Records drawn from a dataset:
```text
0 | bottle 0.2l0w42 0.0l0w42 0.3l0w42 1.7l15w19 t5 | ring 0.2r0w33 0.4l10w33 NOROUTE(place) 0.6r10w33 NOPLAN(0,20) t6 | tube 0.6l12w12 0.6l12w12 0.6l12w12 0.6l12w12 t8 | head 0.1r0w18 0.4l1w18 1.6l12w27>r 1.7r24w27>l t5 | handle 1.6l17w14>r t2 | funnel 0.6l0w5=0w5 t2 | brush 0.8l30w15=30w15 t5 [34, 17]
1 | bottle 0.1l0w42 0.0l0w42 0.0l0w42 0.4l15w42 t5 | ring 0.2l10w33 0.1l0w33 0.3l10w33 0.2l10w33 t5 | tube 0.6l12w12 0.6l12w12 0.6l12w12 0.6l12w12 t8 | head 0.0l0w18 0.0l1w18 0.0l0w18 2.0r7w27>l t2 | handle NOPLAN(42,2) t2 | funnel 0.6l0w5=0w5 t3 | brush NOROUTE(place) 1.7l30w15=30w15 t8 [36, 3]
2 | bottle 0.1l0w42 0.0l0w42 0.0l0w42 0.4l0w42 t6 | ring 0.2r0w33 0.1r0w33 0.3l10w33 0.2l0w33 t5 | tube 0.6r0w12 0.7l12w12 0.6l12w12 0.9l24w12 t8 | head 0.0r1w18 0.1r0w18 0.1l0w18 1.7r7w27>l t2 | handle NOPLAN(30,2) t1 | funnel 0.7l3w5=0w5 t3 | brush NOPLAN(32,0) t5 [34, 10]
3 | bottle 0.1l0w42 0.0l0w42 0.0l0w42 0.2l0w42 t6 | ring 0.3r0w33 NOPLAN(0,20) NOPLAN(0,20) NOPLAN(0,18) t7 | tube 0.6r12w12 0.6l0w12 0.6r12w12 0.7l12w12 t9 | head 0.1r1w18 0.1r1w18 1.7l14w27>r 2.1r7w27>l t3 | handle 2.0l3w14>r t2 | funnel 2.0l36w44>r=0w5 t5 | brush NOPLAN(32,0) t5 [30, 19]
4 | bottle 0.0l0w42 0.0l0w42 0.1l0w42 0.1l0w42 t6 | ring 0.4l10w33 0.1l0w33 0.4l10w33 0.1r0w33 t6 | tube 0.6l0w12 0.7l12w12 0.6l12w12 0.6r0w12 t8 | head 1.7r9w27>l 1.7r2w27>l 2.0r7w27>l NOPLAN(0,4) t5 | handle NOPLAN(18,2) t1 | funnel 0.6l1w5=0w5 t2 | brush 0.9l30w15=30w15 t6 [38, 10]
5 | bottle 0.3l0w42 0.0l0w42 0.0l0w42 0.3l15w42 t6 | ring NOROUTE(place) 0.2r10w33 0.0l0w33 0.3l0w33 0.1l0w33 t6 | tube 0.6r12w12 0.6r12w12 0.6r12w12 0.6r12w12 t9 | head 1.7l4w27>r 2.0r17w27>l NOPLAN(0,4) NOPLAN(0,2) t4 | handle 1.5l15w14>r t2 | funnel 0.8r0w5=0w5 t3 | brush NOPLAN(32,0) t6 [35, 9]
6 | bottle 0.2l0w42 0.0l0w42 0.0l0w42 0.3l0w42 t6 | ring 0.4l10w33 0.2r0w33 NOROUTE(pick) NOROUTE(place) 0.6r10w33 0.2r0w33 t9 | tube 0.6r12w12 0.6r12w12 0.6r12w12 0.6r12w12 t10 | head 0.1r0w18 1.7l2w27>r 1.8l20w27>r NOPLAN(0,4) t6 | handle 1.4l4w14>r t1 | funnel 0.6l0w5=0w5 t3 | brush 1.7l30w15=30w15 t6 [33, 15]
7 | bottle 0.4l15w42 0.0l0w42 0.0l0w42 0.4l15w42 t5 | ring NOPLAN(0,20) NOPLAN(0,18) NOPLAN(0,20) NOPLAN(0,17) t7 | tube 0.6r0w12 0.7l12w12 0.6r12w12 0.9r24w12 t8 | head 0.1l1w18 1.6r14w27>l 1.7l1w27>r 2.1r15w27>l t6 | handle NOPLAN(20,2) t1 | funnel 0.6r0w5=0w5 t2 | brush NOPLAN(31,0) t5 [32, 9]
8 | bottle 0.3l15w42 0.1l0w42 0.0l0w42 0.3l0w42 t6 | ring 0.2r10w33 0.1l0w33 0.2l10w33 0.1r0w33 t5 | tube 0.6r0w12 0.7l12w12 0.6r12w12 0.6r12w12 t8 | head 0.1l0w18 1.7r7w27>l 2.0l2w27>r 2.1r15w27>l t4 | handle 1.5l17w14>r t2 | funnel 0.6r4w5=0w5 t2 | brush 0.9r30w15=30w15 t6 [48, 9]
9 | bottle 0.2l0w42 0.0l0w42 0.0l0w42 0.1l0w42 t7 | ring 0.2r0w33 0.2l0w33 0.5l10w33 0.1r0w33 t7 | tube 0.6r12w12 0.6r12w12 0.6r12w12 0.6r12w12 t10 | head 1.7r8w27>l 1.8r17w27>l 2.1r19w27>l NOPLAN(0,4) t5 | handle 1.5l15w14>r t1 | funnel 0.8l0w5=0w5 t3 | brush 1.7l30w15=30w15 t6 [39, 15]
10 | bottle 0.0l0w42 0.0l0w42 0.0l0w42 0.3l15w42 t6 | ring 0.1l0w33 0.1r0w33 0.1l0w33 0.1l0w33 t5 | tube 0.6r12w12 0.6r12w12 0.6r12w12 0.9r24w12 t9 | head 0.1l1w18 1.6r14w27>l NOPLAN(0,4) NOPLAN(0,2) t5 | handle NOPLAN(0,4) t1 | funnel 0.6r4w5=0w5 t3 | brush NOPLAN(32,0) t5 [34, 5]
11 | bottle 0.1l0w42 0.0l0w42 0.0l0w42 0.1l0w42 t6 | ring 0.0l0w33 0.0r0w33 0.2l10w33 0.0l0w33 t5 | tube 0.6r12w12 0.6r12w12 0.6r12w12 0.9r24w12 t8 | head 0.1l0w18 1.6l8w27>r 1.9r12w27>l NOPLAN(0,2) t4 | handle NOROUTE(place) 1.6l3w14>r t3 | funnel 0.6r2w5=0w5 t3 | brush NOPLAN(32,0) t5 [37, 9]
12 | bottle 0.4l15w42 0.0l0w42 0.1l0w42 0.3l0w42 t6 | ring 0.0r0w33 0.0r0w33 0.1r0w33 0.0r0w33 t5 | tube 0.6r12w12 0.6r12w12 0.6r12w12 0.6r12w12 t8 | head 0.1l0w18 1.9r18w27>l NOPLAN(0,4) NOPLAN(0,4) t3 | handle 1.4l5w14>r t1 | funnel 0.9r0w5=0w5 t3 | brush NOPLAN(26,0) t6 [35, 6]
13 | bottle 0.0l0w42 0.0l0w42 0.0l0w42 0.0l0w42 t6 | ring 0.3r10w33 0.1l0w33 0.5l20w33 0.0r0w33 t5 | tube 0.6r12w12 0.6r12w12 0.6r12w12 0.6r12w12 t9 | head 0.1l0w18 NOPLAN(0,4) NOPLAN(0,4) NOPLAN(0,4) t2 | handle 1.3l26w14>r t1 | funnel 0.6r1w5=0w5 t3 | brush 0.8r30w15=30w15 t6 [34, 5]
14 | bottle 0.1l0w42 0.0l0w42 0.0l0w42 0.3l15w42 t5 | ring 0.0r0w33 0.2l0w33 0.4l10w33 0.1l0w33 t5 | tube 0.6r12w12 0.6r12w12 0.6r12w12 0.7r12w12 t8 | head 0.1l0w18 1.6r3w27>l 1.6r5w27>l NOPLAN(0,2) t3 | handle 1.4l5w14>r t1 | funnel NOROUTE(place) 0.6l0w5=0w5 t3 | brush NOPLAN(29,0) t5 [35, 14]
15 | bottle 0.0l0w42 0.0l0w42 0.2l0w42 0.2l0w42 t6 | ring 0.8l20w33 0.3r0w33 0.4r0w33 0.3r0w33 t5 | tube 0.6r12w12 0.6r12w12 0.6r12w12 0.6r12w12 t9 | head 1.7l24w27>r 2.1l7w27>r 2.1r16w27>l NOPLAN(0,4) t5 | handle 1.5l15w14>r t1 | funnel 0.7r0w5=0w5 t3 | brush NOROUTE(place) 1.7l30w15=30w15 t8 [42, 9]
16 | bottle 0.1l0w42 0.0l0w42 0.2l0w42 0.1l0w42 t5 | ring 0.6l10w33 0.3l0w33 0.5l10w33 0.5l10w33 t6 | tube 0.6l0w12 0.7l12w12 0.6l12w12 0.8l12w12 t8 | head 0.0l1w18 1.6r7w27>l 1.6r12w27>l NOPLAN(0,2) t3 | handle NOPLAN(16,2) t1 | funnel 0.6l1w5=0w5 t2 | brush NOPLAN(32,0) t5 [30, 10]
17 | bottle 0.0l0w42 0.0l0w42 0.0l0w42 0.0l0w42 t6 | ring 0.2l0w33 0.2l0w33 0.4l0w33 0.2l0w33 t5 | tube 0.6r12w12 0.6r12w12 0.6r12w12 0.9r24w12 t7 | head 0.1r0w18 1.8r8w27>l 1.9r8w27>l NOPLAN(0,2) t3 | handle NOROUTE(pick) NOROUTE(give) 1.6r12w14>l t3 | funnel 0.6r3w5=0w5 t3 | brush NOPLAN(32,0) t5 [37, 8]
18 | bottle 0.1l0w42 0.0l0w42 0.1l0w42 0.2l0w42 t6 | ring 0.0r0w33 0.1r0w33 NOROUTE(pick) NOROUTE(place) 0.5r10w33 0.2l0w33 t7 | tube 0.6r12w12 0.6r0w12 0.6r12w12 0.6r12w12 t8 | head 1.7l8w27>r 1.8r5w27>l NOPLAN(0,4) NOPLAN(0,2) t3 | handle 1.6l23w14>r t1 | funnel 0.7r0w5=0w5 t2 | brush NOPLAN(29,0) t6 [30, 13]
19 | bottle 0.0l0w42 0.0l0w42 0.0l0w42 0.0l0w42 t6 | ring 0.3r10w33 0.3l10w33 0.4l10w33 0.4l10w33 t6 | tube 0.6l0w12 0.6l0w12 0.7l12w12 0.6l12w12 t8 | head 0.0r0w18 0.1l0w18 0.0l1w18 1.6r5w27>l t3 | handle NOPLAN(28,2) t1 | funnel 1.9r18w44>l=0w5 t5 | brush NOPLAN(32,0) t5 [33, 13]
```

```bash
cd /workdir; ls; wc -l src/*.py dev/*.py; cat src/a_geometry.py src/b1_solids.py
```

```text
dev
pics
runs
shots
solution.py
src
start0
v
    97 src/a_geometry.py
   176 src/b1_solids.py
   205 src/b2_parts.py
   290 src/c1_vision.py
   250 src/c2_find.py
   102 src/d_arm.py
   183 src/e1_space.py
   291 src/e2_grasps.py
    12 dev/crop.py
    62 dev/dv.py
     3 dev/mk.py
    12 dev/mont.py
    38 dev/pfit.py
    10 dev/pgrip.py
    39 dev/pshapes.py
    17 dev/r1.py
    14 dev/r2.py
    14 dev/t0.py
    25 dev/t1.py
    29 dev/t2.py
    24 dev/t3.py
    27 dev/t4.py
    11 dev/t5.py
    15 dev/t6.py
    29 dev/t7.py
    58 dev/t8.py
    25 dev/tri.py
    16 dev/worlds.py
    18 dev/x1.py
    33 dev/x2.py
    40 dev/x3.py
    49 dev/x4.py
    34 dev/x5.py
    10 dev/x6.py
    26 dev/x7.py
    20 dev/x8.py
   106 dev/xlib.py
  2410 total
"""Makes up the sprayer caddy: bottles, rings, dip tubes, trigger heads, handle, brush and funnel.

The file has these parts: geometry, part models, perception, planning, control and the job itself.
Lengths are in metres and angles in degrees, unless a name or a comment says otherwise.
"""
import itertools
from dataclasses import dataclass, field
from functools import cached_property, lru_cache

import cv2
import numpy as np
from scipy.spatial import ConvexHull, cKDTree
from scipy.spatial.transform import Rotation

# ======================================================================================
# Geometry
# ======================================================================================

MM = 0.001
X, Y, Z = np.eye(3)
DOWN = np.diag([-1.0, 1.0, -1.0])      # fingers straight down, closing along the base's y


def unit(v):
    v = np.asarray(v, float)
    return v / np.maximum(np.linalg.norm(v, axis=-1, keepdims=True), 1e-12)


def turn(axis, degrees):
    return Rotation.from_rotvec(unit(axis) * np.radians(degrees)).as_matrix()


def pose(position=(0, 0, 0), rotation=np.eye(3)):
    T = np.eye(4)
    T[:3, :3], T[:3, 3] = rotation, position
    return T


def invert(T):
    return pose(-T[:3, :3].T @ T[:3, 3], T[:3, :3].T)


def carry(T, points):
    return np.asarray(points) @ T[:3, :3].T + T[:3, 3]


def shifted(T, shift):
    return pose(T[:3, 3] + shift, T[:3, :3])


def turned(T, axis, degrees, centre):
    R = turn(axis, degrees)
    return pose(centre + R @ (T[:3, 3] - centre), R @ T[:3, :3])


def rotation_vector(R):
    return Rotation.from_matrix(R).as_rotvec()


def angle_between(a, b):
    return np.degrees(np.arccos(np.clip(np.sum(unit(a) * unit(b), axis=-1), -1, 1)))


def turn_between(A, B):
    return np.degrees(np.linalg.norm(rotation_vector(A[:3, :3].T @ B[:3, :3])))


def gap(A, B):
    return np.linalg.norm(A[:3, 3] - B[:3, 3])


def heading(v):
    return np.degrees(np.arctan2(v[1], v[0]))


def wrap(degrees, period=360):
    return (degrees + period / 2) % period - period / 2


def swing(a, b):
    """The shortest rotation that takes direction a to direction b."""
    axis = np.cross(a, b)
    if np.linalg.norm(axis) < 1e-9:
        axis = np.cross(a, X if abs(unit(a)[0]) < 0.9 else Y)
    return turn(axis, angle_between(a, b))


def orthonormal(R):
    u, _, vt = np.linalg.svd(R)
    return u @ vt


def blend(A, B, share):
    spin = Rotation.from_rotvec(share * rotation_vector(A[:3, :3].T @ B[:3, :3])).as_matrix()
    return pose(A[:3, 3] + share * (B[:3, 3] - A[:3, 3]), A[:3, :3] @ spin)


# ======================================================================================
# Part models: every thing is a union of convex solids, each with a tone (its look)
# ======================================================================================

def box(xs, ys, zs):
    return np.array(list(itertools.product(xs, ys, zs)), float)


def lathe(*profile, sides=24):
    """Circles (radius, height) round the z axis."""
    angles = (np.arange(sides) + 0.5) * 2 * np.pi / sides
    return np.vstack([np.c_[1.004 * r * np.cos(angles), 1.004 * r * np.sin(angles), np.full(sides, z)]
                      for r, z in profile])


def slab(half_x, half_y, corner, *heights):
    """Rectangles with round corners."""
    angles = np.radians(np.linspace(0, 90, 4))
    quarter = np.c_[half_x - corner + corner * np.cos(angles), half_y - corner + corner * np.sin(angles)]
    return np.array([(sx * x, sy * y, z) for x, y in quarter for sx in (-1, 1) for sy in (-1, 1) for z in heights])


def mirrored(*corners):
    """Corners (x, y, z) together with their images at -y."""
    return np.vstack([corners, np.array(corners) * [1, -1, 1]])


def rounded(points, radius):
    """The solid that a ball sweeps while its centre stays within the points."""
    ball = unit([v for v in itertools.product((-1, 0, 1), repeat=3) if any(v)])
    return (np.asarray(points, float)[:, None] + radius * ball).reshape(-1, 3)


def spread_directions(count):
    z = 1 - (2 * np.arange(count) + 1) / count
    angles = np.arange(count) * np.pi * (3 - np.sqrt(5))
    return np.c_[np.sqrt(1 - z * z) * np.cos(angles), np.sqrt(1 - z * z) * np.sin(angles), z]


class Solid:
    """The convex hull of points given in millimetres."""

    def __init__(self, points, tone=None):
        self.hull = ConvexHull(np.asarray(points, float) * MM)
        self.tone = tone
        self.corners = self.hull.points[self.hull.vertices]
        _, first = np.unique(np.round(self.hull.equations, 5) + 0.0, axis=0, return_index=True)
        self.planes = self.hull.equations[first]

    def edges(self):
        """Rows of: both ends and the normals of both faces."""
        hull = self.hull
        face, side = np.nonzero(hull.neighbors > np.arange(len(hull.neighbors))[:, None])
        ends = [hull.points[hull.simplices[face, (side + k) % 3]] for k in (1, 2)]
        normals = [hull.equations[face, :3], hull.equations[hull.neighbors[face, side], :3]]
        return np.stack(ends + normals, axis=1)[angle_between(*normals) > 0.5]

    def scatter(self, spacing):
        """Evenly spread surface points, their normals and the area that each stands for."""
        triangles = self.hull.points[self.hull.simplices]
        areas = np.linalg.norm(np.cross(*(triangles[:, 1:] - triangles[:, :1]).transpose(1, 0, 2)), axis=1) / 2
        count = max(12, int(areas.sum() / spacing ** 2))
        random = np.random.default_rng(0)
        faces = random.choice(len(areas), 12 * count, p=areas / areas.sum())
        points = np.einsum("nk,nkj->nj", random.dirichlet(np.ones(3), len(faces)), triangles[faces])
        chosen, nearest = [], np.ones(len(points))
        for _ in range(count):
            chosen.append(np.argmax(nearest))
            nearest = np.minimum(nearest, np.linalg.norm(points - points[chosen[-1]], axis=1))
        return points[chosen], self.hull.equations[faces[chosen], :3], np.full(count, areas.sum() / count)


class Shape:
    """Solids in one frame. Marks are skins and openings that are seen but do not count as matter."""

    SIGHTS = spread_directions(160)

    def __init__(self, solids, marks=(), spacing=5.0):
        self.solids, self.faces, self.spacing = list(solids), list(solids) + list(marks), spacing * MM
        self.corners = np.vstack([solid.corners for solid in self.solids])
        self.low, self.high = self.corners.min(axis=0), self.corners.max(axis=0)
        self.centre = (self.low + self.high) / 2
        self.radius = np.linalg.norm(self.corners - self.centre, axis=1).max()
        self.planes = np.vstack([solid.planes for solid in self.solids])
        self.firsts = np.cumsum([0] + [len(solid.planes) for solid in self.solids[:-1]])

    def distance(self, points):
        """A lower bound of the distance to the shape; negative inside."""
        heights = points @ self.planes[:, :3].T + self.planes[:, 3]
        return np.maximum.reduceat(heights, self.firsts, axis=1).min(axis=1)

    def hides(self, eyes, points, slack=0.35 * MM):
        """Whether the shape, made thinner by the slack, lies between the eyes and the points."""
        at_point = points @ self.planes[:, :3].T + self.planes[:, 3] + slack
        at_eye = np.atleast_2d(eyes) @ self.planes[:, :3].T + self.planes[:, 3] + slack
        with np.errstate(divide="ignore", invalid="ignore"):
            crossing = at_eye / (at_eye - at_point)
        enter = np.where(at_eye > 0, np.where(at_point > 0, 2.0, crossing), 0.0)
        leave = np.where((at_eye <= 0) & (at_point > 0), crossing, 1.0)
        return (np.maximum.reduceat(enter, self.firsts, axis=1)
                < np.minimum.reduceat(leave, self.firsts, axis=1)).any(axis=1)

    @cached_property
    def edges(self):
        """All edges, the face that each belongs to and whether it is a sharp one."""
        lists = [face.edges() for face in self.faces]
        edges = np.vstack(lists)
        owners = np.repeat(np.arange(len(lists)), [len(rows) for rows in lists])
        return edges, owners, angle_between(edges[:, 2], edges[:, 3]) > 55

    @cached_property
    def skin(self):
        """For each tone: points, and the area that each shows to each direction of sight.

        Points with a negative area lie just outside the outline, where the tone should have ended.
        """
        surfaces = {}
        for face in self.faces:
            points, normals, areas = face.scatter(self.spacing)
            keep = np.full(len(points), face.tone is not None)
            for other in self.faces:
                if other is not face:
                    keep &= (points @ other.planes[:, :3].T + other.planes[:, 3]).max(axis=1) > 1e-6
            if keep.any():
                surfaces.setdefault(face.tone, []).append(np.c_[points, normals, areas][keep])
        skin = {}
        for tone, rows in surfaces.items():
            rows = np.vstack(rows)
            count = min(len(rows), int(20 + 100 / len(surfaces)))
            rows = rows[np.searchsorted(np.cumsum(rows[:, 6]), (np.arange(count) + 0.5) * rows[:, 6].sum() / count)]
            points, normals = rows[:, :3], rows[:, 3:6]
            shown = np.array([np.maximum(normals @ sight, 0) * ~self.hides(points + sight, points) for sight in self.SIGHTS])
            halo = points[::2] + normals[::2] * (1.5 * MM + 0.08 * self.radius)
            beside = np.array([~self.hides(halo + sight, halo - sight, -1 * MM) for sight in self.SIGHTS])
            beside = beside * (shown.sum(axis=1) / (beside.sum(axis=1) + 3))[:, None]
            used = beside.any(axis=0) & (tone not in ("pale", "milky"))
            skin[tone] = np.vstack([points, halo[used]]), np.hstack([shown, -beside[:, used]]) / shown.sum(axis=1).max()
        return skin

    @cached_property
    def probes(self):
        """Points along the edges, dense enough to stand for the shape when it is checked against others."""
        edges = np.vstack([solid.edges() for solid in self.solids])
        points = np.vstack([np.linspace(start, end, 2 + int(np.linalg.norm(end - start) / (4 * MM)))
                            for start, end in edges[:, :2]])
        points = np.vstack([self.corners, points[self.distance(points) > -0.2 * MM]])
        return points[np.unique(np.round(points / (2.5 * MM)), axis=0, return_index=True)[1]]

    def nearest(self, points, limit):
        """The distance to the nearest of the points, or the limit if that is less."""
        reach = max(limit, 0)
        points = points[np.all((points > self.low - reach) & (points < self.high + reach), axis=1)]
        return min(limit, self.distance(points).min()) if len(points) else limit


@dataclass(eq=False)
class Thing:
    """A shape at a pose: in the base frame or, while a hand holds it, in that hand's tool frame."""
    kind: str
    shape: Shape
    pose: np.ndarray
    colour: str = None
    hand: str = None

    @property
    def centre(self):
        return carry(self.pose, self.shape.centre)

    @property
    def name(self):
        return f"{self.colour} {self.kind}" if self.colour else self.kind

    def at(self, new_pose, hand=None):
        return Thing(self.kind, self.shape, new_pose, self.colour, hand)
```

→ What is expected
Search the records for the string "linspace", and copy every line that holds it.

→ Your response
    angles = np.radians(np.linspace(0, 90, 4))
        points = np.vstack([np.linspace(start, end, 2 + int(np.linalg.norm(end - start) / (4 * MM)))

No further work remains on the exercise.